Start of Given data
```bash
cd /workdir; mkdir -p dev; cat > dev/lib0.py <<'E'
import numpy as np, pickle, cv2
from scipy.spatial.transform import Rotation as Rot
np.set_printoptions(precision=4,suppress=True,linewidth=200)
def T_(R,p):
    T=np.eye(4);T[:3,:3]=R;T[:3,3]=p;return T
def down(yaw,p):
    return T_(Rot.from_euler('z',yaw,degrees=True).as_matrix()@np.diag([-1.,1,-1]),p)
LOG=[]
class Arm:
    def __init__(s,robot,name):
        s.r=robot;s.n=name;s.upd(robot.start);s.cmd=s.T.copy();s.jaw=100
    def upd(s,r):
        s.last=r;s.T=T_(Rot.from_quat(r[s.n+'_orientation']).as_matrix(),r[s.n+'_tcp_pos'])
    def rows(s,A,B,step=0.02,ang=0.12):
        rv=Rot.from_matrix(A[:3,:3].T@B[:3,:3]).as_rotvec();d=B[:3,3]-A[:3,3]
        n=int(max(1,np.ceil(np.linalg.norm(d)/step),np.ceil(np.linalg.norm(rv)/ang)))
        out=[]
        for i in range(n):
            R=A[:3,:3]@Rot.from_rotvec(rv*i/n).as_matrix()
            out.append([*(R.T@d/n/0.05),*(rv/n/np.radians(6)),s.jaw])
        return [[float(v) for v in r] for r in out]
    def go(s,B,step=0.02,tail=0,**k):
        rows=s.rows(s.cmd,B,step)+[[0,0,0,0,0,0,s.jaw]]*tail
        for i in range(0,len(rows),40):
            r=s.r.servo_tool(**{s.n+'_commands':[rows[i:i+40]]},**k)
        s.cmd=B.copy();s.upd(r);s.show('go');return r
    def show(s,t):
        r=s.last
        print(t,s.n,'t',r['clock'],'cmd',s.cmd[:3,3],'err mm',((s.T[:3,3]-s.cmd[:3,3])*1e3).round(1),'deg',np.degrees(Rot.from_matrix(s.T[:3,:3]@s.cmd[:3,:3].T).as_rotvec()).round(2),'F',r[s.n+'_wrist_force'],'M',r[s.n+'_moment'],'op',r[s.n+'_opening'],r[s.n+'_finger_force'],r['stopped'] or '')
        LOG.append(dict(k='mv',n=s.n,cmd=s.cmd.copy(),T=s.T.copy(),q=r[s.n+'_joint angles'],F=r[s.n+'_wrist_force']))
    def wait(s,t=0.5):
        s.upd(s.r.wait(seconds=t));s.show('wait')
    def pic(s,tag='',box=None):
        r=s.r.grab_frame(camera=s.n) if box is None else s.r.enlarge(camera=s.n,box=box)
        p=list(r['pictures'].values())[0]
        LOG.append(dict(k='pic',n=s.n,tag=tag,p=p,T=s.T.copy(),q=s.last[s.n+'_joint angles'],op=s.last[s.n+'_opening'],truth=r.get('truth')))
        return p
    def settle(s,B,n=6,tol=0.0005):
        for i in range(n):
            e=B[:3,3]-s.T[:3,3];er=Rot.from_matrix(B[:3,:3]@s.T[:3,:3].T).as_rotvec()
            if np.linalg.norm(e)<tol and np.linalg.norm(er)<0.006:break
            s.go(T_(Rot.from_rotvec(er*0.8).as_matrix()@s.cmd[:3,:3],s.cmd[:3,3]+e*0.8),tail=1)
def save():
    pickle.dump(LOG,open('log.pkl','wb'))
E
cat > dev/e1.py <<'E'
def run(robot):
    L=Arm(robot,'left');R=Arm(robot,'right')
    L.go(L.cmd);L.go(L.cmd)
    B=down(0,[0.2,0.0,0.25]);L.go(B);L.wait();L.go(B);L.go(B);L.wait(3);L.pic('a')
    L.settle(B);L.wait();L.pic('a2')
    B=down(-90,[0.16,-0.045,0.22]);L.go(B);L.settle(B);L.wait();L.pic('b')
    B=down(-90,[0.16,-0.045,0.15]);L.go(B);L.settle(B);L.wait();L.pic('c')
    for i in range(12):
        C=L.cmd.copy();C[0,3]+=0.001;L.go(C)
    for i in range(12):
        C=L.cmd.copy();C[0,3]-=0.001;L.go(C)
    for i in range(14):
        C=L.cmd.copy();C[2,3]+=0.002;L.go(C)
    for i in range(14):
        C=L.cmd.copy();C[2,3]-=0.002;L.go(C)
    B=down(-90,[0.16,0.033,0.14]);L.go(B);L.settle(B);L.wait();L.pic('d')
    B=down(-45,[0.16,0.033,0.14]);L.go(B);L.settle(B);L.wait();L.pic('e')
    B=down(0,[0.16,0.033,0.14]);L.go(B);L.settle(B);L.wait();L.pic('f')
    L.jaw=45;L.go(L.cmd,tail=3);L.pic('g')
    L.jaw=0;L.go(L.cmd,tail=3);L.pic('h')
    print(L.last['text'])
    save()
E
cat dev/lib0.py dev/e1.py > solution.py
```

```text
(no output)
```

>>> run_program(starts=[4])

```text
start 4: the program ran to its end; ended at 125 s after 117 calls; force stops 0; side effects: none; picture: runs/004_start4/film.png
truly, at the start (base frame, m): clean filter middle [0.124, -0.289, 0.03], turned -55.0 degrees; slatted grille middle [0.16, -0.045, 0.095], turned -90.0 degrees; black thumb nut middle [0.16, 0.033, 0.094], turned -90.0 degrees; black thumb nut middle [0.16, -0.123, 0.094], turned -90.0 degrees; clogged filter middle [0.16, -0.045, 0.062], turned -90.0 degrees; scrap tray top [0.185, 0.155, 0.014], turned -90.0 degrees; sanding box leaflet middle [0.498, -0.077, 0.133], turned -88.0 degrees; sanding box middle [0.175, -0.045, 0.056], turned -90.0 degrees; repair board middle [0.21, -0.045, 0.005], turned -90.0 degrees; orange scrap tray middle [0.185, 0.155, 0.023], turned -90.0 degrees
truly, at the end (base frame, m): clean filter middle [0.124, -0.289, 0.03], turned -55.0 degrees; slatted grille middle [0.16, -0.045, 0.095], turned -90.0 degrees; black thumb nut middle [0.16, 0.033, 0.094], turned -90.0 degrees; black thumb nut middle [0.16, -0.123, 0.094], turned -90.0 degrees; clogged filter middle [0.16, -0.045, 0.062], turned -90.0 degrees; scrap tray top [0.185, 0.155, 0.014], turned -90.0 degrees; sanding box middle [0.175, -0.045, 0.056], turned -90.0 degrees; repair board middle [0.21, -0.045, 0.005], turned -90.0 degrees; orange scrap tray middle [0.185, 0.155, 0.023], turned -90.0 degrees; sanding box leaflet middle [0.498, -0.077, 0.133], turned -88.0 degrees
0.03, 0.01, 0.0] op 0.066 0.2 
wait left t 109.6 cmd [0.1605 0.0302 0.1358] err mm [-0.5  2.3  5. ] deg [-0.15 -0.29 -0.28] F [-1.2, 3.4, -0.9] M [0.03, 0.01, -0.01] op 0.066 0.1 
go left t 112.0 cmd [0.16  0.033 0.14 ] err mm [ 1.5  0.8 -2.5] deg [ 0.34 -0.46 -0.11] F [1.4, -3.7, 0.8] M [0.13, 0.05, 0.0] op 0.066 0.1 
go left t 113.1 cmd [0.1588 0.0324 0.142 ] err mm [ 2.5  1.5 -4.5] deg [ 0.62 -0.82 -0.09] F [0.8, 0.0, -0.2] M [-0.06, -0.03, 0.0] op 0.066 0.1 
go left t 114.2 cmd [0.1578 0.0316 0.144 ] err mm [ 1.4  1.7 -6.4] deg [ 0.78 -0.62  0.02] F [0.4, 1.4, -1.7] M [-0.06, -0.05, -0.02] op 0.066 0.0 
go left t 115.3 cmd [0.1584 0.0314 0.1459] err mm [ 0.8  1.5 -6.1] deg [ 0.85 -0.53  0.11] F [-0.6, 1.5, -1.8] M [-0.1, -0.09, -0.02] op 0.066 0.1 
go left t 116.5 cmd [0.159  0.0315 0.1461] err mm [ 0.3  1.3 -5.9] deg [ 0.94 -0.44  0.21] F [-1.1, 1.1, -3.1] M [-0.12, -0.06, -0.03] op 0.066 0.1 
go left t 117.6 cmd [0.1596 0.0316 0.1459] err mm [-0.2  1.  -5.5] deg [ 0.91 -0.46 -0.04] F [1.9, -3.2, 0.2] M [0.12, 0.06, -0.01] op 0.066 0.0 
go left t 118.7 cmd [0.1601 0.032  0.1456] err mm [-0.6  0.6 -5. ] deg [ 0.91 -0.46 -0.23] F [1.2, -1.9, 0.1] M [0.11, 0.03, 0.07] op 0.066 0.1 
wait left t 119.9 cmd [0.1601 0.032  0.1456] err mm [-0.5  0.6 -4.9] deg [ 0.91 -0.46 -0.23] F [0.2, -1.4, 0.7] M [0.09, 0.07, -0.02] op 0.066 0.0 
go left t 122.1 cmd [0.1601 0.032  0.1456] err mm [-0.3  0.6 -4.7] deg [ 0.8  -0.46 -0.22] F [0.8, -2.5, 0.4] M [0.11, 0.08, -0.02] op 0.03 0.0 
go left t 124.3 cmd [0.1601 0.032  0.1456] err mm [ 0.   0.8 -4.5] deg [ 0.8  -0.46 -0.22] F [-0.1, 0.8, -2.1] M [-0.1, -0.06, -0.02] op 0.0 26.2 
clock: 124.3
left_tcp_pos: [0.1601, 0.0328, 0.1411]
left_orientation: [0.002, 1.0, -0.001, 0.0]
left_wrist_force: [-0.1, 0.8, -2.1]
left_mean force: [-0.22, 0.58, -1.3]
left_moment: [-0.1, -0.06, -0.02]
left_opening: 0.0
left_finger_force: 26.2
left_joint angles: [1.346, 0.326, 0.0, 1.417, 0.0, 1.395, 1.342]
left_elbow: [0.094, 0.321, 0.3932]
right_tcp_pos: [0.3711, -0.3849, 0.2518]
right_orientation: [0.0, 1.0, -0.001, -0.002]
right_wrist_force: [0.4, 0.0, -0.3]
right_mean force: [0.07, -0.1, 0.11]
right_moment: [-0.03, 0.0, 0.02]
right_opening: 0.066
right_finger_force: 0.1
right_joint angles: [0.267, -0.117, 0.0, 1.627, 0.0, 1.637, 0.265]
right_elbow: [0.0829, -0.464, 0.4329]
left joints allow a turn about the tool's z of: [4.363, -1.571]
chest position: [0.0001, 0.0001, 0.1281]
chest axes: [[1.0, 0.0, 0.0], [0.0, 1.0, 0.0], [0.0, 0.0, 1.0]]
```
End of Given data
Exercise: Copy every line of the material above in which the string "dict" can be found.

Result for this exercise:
        LOG.append(dict(k='mv',n=s.n,cmd=s.cmd.copy(),T=s.T.copy(),q=r[s.n+'_joint angles'],F=r[s.n+'_wrist_force']))
        LOG.append(dict(k='pic',n=s.n,tag=tag,p=p,T=s.T.copy(),q=s.last[s.n+'_joint angles'],op=s.last[s.n+'_opening'],truth=r.get('truth')))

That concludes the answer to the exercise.